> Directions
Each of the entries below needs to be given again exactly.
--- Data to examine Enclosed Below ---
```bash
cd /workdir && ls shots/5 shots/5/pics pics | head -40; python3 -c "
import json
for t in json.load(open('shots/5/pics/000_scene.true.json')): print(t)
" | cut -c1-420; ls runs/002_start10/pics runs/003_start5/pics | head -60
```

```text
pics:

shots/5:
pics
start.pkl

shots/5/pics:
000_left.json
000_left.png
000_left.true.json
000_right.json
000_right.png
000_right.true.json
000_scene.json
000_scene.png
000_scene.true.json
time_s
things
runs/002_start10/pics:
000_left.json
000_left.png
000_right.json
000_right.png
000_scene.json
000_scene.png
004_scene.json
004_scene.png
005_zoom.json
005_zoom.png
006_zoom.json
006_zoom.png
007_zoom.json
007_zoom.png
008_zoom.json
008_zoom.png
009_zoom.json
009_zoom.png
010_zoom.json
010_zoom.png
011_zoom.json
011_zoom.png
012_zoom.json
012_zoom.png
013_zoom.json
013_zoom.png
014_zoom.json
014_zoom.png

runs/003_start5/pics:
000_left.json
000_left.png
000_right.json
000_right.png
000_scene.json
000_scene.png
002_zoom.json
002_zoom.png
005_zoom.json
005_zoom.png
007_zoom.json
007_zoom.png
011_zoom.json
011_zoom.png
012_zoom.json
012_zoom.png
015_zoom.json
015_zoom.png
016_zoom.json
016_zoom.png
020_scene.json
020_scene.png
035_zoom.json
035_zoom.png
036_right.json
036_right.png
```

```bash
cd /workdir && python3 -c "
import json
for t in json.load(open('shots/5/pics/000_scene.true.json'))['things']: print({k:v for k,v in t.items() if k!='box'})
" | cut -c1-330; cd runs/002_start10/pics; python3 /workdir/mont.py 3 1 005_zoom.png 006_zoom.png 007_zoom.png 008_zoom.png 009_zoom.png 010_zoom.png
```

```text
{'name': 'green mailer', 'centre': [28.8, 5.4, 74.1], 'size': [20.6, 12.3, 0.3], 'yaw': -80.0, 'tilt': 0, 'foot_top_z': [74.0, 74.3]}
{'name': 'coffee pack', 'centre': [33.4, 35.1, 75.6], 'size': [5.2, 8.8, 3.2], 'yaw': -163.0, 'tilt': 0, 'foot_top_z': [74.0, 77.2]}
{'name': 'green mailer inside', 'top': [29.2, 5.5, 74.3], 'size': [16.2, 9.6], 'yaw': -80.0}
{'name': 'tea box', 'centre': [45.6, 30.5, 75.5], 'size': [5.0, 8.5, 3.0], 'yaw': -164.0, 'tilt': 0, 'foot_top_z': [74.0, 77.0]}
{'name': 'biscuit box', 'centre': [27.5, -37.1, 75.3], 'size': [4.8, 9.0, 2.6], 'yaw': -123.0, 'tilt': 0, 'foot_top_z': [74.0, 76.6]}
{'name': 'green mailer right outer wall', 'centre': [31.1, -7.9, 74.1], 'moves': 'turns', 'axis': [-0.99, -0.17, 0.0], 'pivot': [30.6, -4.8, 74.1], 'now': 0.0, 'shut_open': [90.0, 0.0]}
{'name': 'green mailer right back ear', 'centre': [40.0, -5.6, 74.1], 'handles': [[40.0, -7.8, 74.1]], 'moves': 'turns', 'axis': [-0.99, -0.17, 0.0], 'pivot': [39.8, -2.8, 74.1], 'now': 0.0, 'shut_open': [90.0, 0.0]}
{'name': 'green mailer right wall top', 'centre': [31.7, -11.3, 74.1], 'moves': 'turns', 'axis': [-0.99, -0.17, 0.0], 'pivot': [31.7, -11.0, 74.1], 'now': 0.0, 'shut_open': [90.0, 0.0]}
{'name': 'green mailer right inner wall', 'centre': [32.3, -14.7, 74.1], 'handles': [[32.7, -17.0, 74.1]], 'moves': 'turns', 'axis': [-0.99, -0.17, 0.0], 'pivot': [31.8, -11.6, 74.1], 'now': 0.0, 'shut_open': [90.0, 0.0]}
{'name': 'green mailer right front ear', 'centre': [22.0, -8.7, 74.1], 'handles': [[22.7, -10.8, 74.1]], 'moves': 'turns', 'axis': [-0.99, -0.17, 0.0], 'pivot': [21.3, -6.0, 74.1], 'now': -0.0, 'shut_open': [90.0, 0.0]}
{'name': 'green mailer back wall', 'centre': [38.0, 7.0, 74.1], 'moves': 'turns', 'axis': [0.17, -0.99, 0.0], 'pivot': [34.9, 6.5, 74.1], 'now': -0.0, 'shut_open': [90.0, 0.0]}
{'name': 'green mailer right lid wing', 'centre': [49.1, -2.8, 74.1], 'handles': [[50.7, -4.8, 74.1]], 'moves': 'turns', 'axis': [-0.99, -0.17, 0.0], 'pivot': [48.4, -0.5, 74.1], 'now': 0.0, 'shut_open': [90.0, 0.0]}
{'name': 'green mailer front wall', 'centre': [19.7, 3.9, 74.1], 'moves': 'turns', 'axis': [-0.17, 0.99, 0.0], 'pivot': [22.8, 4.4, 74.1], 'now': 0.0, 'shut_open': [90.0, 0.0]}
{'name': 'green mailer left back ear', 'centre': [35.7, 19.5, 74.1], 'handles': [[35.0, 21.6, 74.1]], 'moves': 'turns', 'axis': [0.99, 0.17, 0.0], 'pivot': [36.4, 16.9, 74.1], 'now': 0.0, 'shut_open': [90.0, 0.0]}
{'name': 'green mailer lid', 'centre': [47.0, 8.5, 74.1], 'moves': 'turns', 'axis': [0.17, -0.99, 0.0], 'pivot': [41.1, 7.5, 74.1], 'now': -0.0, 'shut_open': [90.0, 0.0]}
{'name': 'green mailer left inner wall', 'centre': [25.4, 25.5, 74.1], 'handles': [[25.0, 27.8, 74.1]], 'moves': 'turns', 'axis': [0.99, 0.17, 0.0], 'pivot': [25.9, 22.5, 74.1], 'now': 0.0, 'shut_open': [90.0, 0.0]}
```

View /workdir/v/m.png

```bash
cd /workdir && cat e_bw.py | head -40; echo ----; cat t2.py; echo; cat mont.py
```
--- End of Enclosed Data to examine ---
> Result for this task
```bash
cd /workdir && ls shots/5 shots/5/pics pics | head -40; python3 -c "
import json
for t in json.load(open('shots/5/pics/000_scene.true.json')): print(t)
" | cut -c1-420; ls runs/002_start10/pics runs/003_start5/pics | head -60
```

```text
pics:

shots/5:
pics
start.pkl

shots/5/pics:
000_left.json
000_left.png
000_left.true.json
000_right.json
000_right.png
000_right.true.json
000_scene.json
000_scene.png
000_scene.true.json
time_s
things
runs/002_start10/pics:
000_left.json
000_left.png
000_right.json
000_right.png
000_scene.json
000_scene.png
004_scene.json
004_scene.png
005_zoom.json
005_zoom.png
006_zoom.json
006_zoom.png
007_zoom.json
007_zoom.png
008_zoom.json
008_zoom.png
009_zoom.json
009_zoom.png
010_zoom.json
010_zoom.png
011_zoom.json
011_zoom.png
012_zoom.json
012_zoom.png
013_zoom.json
013_zoom.png
014_zoom.json
014_zoom.png

runs/003_start5/pics:
000_left.json
000_left.png
000_right.json
000_right.png
000_scene.json
000_scene.png
002_zoom.json
002_zoom.png
005_zoom.json
005_zoom.png
007_zoom.json
007_zoom.png
011_zoom.json
011_zoom.png
012_zoom.json
012_zoom.png
015_zoom.json
015_zoom.png
016_zoom.json
016_zoom.png
020_scene.json
020_scene.png
035_zoom.json
035_zoom.png
036_right.json
036_right.png
```

```bash
cd /workdir && python3 -c "
import json
for t in json.load(open('shots/5/pics/000_scene.true.json'))['things']: print({k:v for k,v in t.items() if k!='box'})
" | cut -c1-330; cd runs/002_start10/pics; python3 /workdir/mont.py 3 1 005_zoom.png 006_zoom.png 007_zoom.png 008_zoom.png 009_zoom.png 010_zoom.png
```

```text
{'name': 'green mailer', 'centre': [28.8, 5.4, 74.1], 'size': [20.6, 12.3, 0.3], 'yaw': -80.0, 'tilt': 0, 'foot_top_z': [74.0, 74.3]}
{'name': 'coffee pack', 'centre': [33.4, 35.1, 75.6], 'size': [5.2, 8.8, 3.2], 'yaw': -163.0, 'tilt': 0, 'foot_top_z': [74.0, 77.2]}
{'name': 'green mailer inside', 'top': [29.2, 5.5, 74.3], 'size': [16.2, 9.6], 'yaw': -80.0}
{'name': 'tea box', 'centre': [45.6, 30.5, 75.5], 'size': [5.0, 8.5, 3.0], 'yaw': -164.0, 'tilt': 0, 'foot_top_z': [74.0, 77.0]}
{'name': 'biscuit box', 'centre': [27.5, -37.1, 75.3], 'size': [4.8, 9.0, 2.6], 'yaw': -123.0, 'tilt': 0, 'foot_top_z': [74.0, 76.6]}
{'name': 'green mailer right outer wall', 'centre': [31.1, -7.9, 74.1], 'moves': 'turns', 'axis': [-0.99, -0.17, 0.0], 'pivot': [30.6, -4.8, 74.1], 'now': 0.0, 'shut_open': [90.0, 0.0]}
{'name': 'green mailer right back ear', 'centre': [40.0, -5.6, 74.1], 'handles': [[40.0, -7.8, 74.1]], 'moves': 'turns', 'axis': [-0.99, -0.17, 0.0], 'pivot': [39.8, -2.8, 74.1], 'now': 0.0, 'shut_open': [90.0, 0.0]}
{'name': 'green mailer right wall top', 'centre': [31.7, -11.3, 74.1], 'moves': 'turns', 'axis': [-0.99, -0.17, 0.0], 'pivot': [31.7, -11.0, 74.1], 'now': 0.0, 'shut_open': [90.0, 0.0]}
{'name': 'green mailer right inner wall', 'centre': [32.3, -14.7, 74.1], 'handles': [[32.7, -17.0, 74.1]], 'moves': 'turns', 'axis': [-0.99, -0.17, 0.0], 'pivot': [31.8, -11.6, 74.1], 'now': 0.0, 'shut_open': [90.0, 0.0]}
{'name': 'green mailer right front ear', 'centre': [22.0, -8.7, 74.1], 'handles': [[22.7, -10.8, 74.1]], 'moves': 'turns', 'axis': [-0.99, -0.17, 0.0], 'pivot': [21.3, -6.0, 74.1], 'now': -0.0, 'shut_open': [90.0, 0.0]}
{'name': 'green mailer back wall', 'centre': [38.0, 7.0, 74.1], 'moves': 'turns', 'axis': [0.17, -0.99, 0.0], 'pivot': [34.9, 6.5, 74.1], 'now': -0.0, 'shut_open': [90.0, 0.0]}
{'name': 'green mailer right lid wing', 'centre': [49.1, -2.8, 74.1], 'handles': [[50.7, -4.8, 74.1]], 'moves': 'turns', 'axis': [-0.99, -0.17, 0.0], 'pivot': [48.4, -0.5, 74.1], 'now': 0.0, 'shut_open': [90.0, 0.0]}
{'name': 'green mailer front wall', 'centre': [19.7, 3.9, 74.1], 'moves': 'turns', 'axis': [-0.17, 0.99, 0.0], 'pivot': [22.8, 4.4, 74.1], 'now': 0.0, 'shut_open': [90.0, 0.0]}
{'name': 'green mailer left back ear', 'centre': [35.7, 19.5, 74.1], 'handles': [[35.0, 21.6, 74.1]], 'moves': 'turns', 'axis': [0.99, 0.17, 0.0], 'pivot': [36.4, 16.9, 74.1], 'now': 0.0, 'shut_open': [90.0, 0.0]}
{'name': 'green mailer lid', 'centre': [47.0, 8.5, 74.1], 'moves': 'turns', 'axis': [0.17, -0.99, 0.0], 'pivot': [41.1, 7.5, 74.1], 'now': -0.0, 'shut_open': [90.0, 0.0]}
{'name': 'green mailer left inner wall', 'centre': [25.4, 25.5, 74.1], 'handles': [[25.0, 27.8, 74.1]], 'moves': 'turns', 'axis': [0.99, 0.17, 0.0], 'pivot': [25.9, 22.5, 74.1], 'now': 0.0, 'shut_open': [90.0, 0.0]}
```

View /workdir/v/m.png

```bash
cd /workdir && cat e_bw.py | head -40; echo ----; cat t2.py; echo; cat mont.py
```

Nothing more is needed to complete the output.